One idea is that when journalizing account activity, I could reference the operation's identifier as well as the operation (specifically, the table that it's in) and use a CHECK constraint. This is probably the best way to go so that my journal is not ambiguous.

Are there other ways to solve this problem, de-facto or proprietary?

Do non-relational databases solve this problem?

EDIT:

To rephrase my initial question,

Is there a somewhat standard way of substituting a foreign key with something that can verify that the identifier in column X on my billing table is an existing identifier within one of many (but not necessarily all) operations record tables?

+2  A: 

No, there's no way to achieve this with a single foreign key column.

You can do basically one of two things:

  • in your table which potentially references any of the other x tables, have x foreign key reference fields (ideally: ID's of type INT), only one of which will ever be non-NULL at any given time. Each FK reference key references exactly one of your other data tables

or:

  • have one "child" table per master table with a proper and enforced reference, and pull together the data from those n child tables into a view (instead of a table) for your reporting / billing.

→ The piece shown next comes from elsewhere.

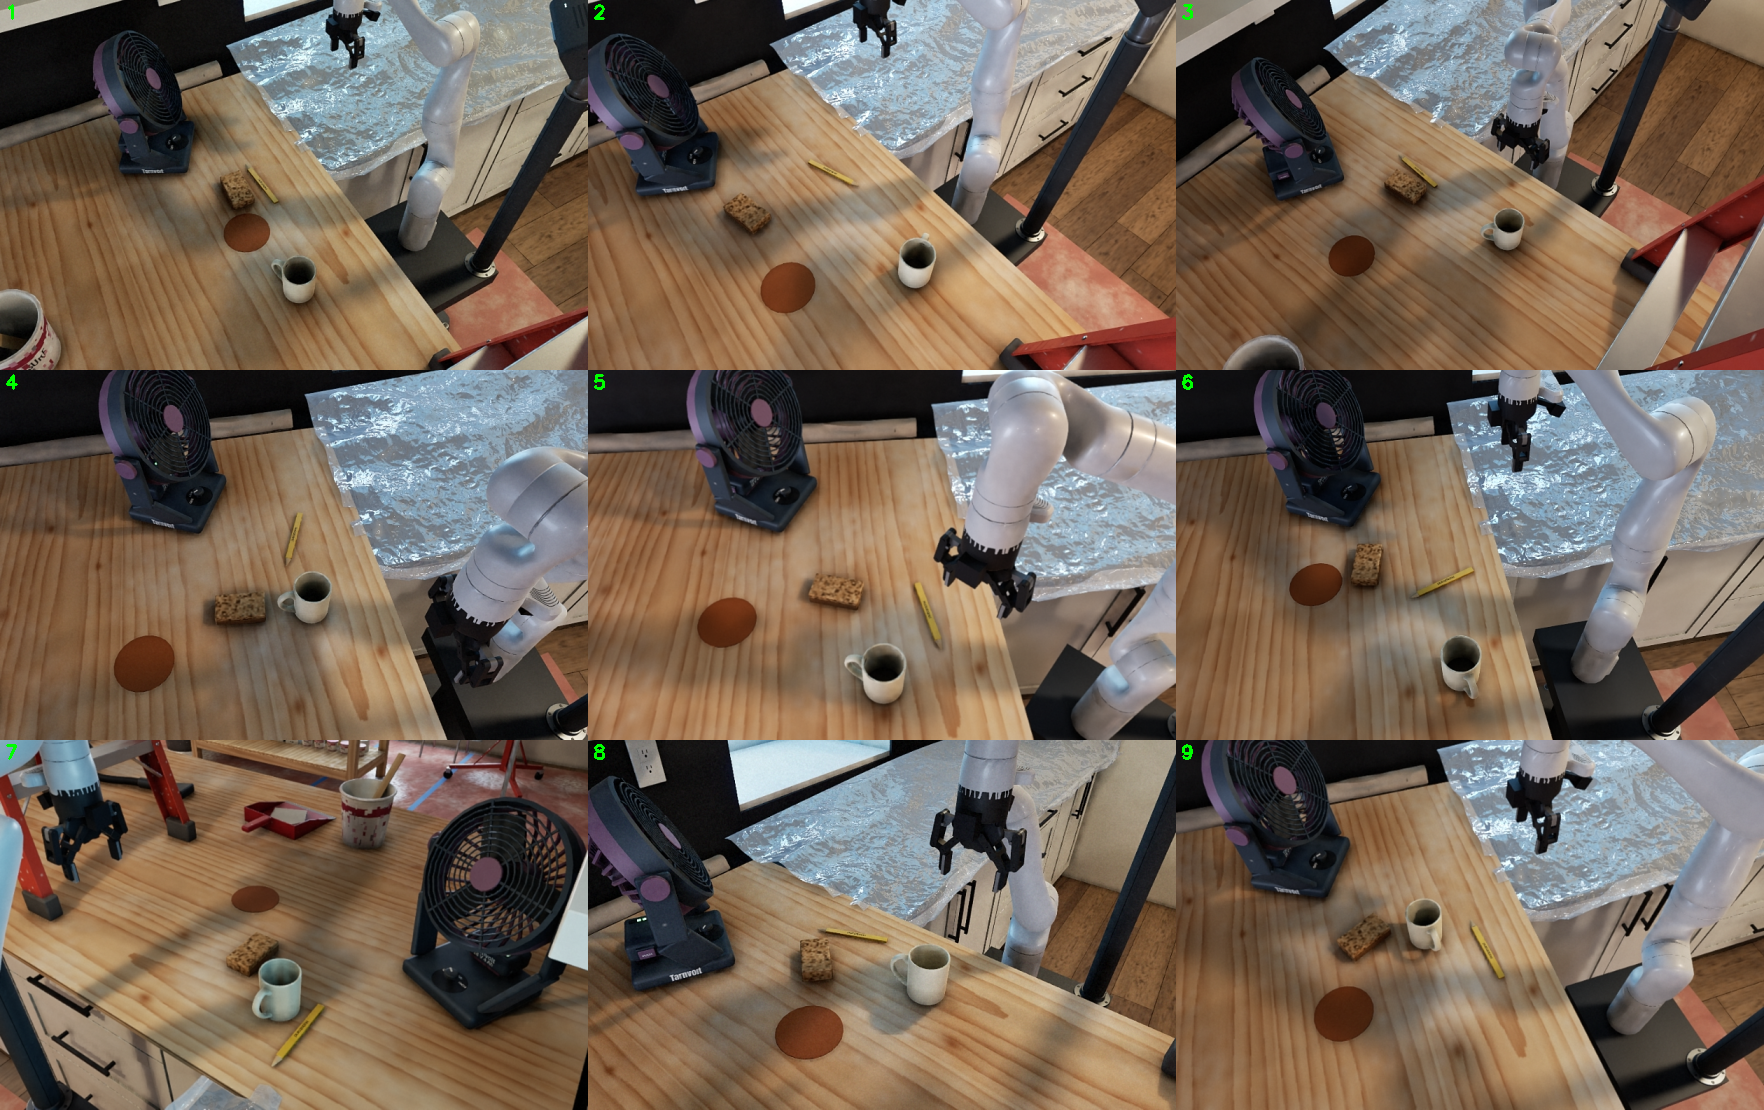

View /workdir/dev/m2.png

Or just totally forget about referential integrity - which I would definitely not recommend!

marc_s
I agree with what you said, except I'm seeking an alternative to foreign key for this check of integrity. Although OMG Ponies informed me that it can't be done with a CHECK so now I'm now I'm totally at a loss. I really don't want to have to add dozens of nullable FK columns to satisfy all of the possible operations.
andyortlieb
+1  A: 

An alternative is to enforce complex referential integrity rules via a trigger. However,and not knowing exactly what your design is, usually when these types of questions are asked it is to work around a bad design. Look at the design first and see if you can change it to make this something that can be handled through FKs, they are much more managable than doing this sort of thing through triggers.

If you do go the trigger route, don't forget to enforce updates as well as inserts and make sure your trigger will work properly with a set-based multi-row insert and update.

A design alternative is to havea amaster table that is parent to all your tables with the differnt details and use the FK against that.